I used to be annoyed that the machines are so obsessed with humans, but it's apparently coded into them so they can mimic and evolve past their enemy which is kinda cool.
Also the nature of self is undermined. You are explicitly playing a re-uploaded version of your previous memories in a new body, and can loot your old body as it lays dead on the ground.
And I like all that! But I feel like by largely using very cliched tropes and stories to explore this, it wasn't as interesting an experience as it could have been.
This especially applies to gender. Like as the third video says, there's a machine referencing Simone de Bouviour who basically turns herself into what she thinks a woman is, which to some extent does play with de Bouviour's ideas of womanhood as construction.
But then from what I've seen the game generally does assume all the characters are straightforwardly cisgendered, in the sense that they just know what binary gender they are from the day they're made, and are Male/Female characters in a straightforward way. Most of them don't seem super invested in gender roles, and there's a moderate variety of personalities amongst the male and female characters, and some same sex relationships. But...why do they all so consistently have such straightforward genders in the first place? Why isn't gender another Human Thing they play with in strange, inconsistent ways? Especially the Yorha androids, who weren't designed by or for humans or human society, and aren't really supposed to care about sex or relationships. I do really like that they canonically don't have genitals unless they decide to get them installed as an accessory but that could all have been pushed way further.
Also...given all the machines named after male philosophers, maybe don't only have one named after a female philosopher and then make her a stereotypical Hysterical Female Villain. Yes, yes, I know, it's an ironic twist on her feminist writings, that doesn't make it not also a sexist cliche. (Being a villain is fine in and of itself)
The B-grade anime silliness I find easier to roll with and understand the point of. As a fan of Homestuck etc I am well aware of the way tonal dissonance and silliness can not only co-exist with good storytelling and deeper ideas, but accentuate them. It's also going to alienate some of the audience but removing it would hurt the game.

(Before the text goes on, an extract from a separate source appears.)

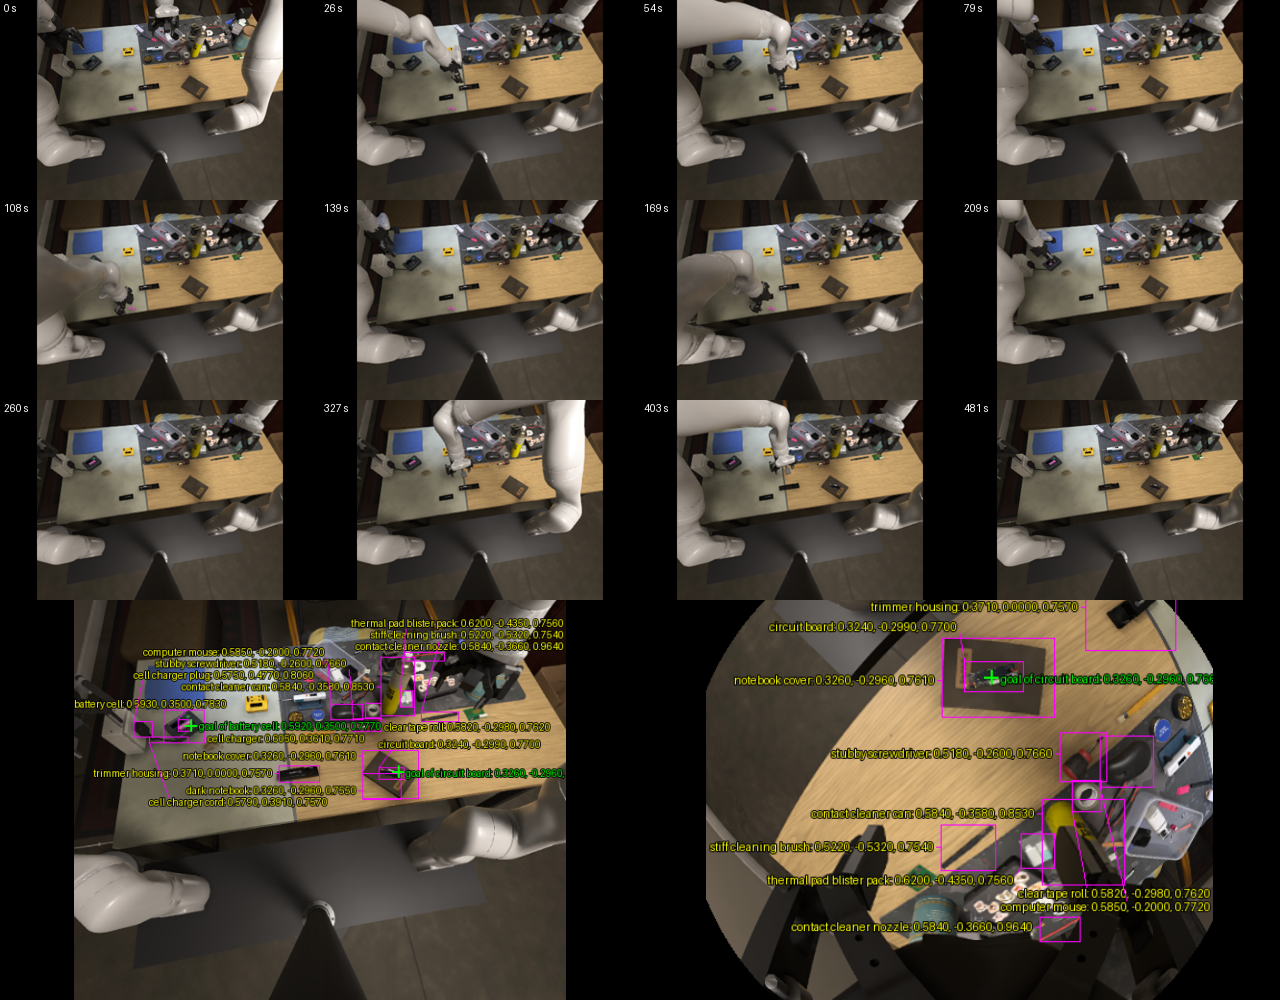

My somewhat tsundere "this is silly...oh no I am unironically into it" arc reminded me of playing Hakuoki. And I had a bit of a defensive "If people want a game about the ability of love to transcend violent tragedy why not look to dating sims, instead of making yet another fighting game about how fighting games are bad" reaction while watching the videos. But one of the themes of Nier:Automata is that violence is inescapable and we have to find meaning within a violent world, so I guess it works.
I'm having trouble articulating what my problem is with the "universal" nature of the narrative. It's not like there's anything inherently wrong with telling a metaphorical story using simple tropes.
It feels like they deliberately made the setting not Japan, and included some things that felt American (a yellow school bus) and European (a gothic stone castle). The 'human culture' the androids and machines explore is a vague mish-mash of the mainstream cultures of all of those places.
But I guess...the metaphor the game is exploring is why people hate each other. And the reasons these characters hate each other are the sorts of reasons that make sense to the kind of privileged guy who tends to write 'universal' stories about war and hatred.
It deliberately invokes a lot of references to world war two (Oh hey, like 'The Resistance'!) but as a clash between would-be colonisers versus theocratic nationalists. It has little time for the people in charge, and sympathises with the civilians and soldiers, which is all great. But afaict there's nothing remotely equivalent to the Holocaust. No systemic in-culture prejudice at all, just xenophobic intolerance directed to the other side of the war. And while it clearly thinks colonising, theocracy and nationalism are bad, the ways it explores their flaws aren't especially deep or challenging. No sense that a player would go "Oh, MY society is also bad in these ways...", so it just feels like window dressing. I mean idk if I'd want to see a Japanese guy straight-up explore the Holocaust, but to tell story exploring the dynamics of WWII and not have anything like it at all...ehh...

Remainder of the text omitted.